Considering structuring your business as a corporation? Not sure if a C Corporation or S corporation is best for you? Keep reading to learn more.
What is a Corporation?
Corporations are the most dynamic business entities available offering tremendous flexibility and advantages. It’s also the most secure because it’s considered a 'person' with rights under the law. This means that a stockholder (owner or partial owner) is a holder of shares of stock in the corporation and is not in legal danger for the acts of the corporation.
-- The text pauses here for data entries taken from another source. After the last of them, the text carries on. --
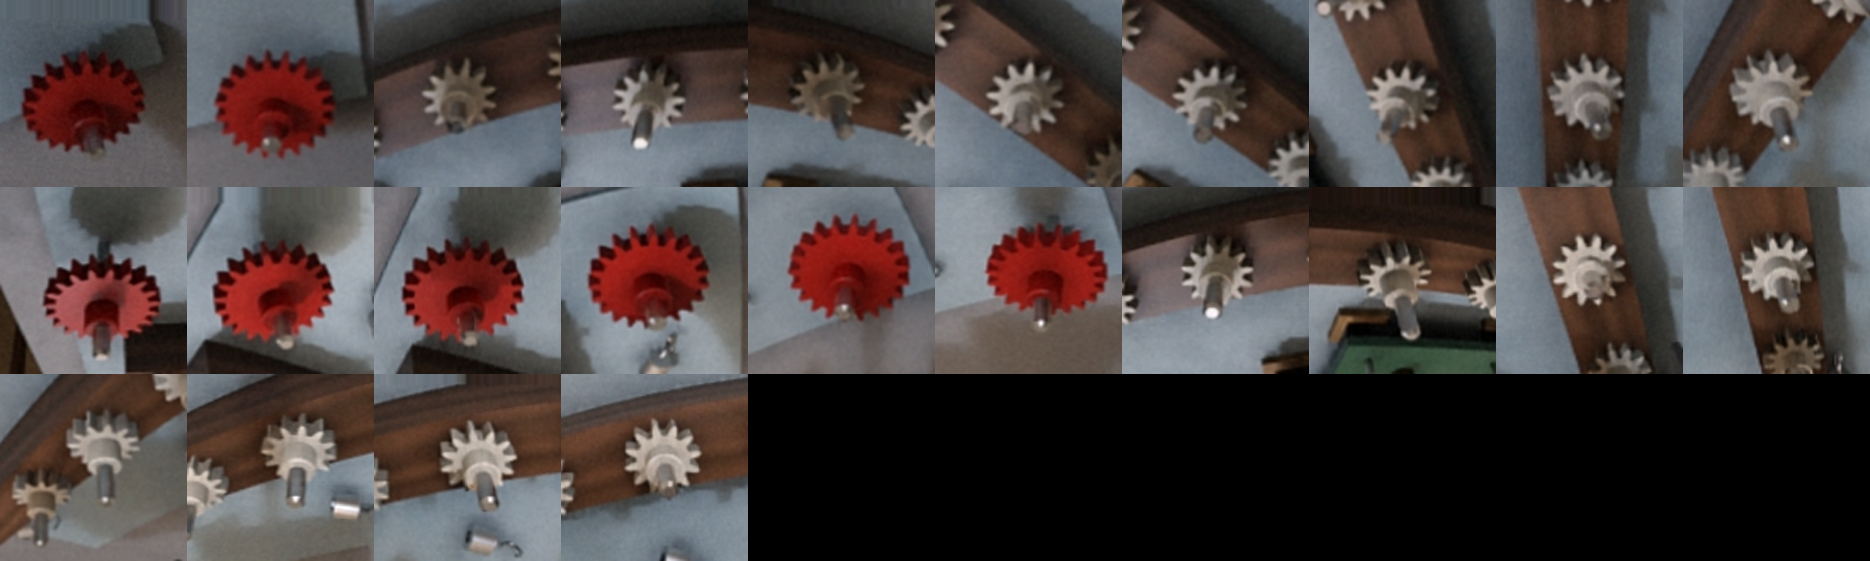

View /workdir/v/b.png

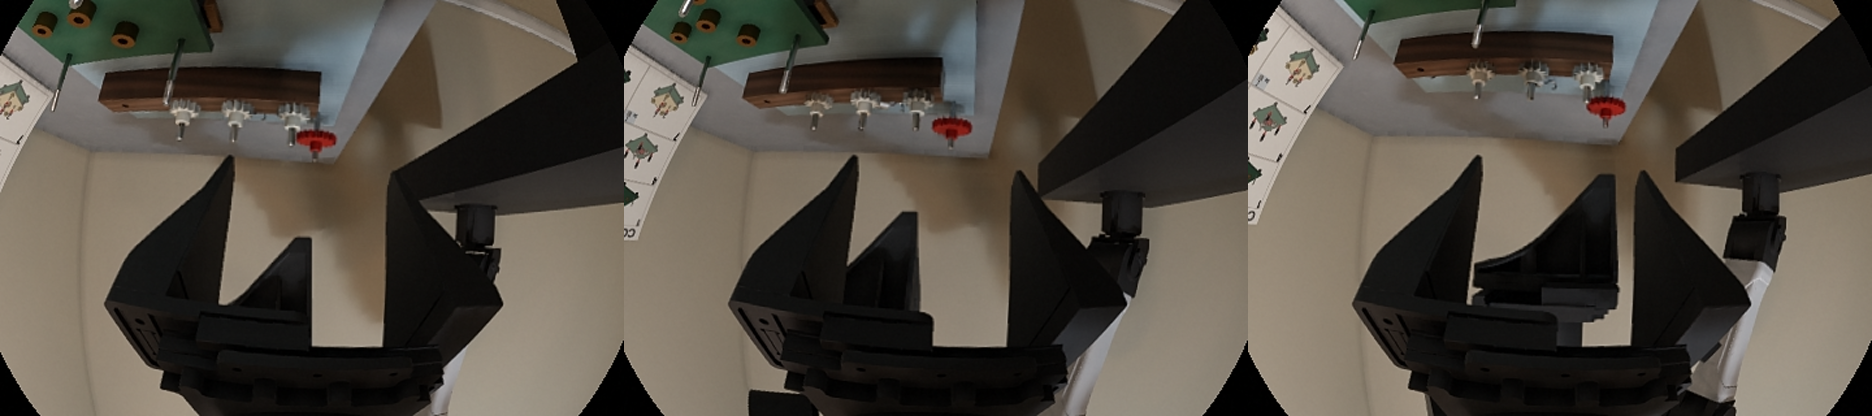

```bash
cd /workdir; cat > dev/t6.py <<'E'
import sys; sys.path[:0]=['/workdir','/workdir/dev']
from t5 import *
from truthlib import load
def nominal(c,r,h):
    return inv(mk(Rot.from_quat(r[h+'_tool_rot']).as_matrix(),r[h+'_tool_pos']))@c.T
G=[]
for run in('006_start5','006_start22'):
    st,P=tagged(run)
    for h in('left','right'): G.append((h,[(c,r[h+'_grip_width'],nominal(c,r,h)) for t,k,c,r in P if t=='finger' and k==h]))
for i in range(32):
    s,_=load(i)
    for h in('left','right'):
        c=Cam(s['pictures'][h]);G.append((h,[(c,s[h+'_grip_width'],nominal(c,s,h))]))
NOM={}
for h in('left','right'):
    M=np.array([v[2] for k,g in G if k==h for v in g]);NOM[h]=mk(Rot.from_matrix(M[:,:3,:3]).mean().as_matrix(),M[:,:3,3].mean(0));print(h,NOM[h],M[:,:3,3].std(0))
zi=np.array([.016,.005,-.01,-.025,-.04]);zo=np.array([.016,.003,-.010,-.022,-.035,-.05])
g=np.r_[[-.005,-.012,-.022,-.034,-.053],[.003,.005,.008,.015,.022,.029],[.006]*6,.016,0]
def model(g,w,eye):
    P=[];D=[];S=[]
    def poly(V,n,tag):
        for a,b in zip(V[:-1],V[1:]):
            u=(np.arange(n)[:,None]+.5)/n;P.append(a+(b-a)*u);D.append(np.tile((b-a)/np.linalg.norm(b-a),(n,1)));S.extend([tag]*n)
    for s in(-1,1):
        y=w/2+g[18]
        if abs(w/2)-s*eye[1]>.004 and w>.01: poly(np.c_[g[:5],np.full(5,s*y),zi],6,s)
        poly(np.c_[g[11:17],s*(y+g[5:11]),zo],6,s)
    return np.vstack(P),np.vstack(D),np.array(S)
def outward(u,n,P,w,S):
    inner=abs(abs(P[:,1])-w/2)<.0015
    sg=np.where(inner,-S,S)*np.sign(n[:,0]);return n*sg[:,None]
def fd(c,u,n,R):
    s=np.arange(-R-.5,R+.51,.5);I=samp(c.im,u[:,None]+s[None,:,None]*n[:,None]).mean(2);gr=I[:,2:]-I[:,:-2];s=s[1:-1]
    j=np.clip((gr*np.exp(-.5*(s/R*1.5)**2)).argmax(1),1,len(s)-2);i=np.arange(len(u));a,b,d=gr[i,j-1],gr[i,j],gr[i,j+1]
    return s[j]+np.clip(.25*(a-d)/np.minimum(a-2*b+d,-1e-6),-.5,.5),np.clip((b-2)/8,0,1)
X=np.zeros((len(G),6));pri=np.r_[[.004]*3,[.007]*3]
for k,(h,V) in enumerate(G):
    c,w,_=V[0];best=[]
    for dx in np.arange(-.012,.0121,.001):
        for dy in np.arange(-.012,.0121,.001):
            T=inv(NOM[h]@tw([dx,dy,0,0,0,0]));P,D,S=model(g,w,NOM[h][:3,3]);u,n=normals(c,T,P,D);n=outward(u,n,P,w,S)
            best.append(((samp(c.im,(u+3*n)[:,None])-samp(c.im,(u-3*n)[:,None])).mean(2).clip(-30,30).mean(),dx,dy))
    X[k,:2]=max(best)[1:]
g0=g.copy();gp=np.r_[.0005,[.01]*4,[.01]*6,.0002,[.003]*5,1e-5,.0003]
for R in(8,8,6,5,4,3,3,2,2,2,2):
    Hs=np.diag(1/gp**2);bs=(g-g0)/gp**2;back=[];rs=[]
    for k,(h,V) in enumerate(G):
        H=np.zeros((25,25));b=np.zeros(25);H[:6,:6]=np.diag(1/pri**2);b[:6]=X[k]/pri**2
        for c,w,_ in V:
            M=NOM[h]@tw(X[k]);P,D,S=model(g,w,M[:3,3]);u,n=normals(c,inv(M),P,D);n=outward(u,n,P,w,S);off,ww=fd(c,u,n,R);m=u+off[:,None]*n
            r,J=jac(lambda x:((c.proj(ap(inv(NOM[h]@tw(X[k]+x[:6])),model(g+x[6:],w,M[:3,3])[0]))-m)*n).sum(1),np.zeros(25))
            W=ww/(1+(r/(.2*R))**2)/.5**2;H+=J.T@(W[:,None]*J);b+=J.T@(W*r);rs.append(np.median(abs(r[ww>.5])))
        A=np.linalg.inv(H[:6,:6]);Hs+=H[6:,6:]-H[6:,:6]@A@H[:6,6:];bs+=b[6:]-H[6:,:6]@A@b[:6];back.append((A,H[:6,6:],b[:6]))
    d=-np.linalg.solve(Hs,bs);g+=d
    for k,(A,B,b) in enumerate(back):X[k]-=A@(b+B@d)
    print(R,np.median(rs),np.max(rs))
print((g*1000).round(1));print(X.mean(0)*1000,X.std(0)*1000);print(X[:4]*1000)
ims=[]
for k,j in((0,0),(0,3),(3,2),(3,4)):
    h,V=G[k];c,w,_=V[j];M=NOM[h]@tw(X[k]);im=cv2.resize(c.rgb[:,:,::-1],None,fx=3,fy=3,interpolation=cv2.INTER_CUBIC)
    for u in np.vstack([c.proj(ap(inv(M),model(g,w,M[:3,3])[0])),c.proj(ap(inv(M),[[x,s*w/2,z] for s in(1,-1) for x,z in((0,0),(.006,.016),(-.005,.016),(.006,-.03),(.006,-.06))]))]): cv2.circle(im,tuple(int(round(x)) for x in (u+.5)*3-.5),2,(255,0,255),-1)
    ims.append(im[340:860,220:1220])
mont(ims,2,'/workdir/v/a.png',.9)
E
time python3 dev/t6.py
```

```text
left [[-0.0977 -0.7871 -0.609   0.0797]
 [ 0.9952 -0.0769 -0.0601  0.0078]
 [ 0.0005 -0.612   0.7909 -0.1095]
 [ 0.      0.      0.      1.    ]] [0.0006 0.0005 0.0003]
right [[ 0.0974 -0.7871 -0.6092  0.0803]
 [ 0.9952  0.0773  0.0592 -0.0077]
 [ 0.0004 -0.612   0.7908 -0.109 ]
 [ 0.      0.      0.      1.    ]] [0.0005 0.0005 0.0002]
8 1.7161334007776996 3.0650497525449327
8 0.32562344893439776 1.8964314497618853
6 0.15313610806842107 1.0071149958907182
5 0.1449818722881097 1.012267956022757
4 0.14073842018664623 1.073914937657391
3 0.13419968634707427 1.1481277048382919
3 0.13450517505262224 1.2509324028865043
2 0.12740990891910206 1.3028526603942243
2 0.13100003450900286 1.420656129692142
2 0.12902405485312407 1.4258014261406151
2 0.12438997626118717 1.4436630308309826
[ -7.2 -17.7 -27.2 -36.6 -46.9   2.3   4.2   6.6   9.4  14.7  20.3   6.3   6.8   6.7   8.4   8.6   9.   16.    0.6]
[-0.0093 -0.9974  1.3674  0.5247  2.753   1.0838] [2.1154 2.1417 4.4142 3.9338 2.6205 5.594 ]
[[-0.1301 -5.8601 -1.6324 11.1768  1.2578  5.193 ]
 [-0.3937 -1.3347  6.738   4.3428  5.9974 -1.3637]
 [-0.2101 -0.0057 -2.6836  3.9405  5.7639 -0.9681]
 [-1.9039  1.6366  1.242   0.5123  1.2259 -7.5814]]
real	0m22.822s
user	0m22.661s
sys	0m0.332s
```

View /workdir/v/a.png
There are several types of structures within this entity, but the two recommended by CPAs and attorneys are S and C corporations. In explaining the differences, keep in mind that every state has different laws.
On average, C corporations pay less in tax than an individual. It’s also the only tax table where the tax rate drops when you start making millions. That's why every Fortune 500 company is a C corporation.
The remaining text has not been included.